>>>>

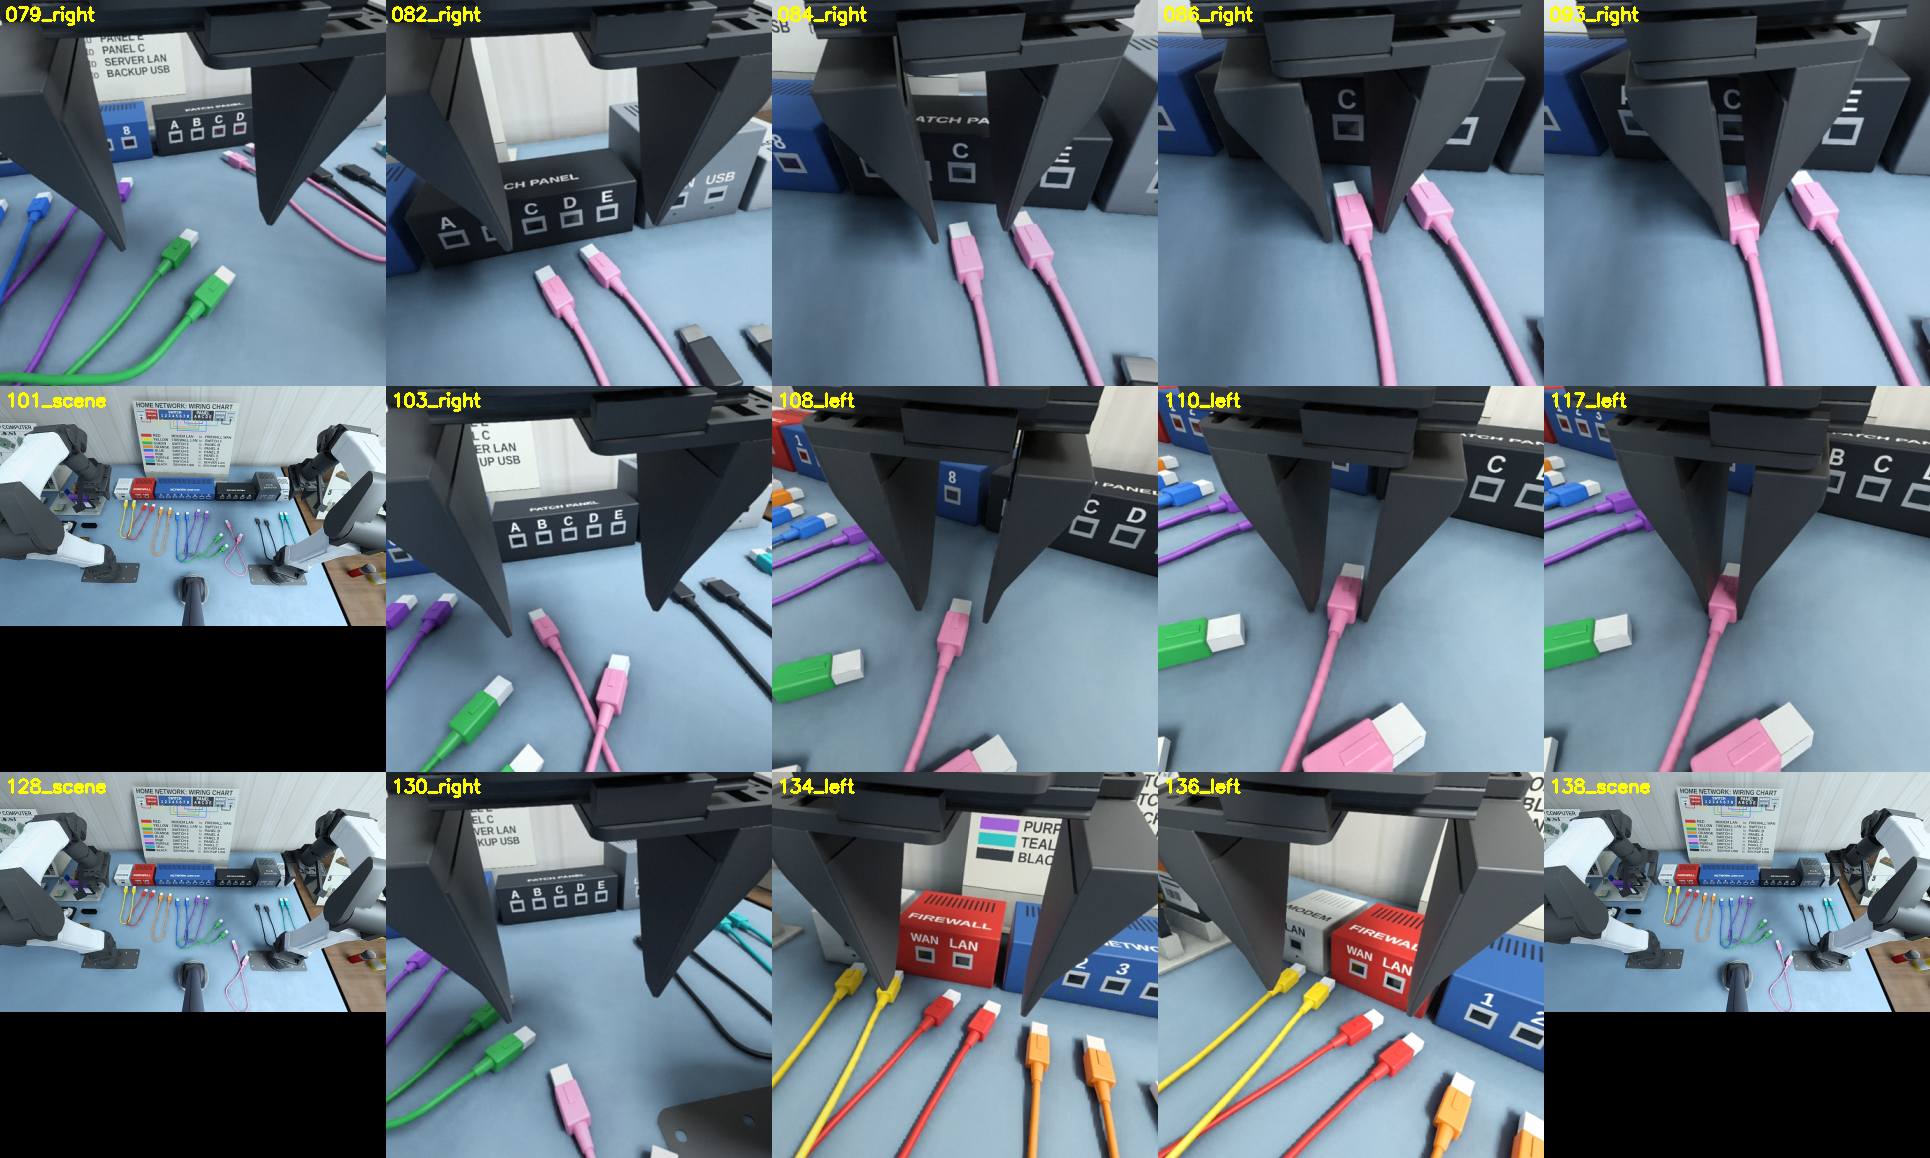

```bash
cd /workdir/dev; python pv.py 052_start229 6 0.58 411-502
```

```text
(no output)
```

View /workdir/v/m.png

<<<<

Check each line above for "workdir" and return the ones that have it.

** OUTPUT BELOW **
cd /workdir/dev; python pv.py 052_start229 6 0.58 411-502
View /workdir/v/m.png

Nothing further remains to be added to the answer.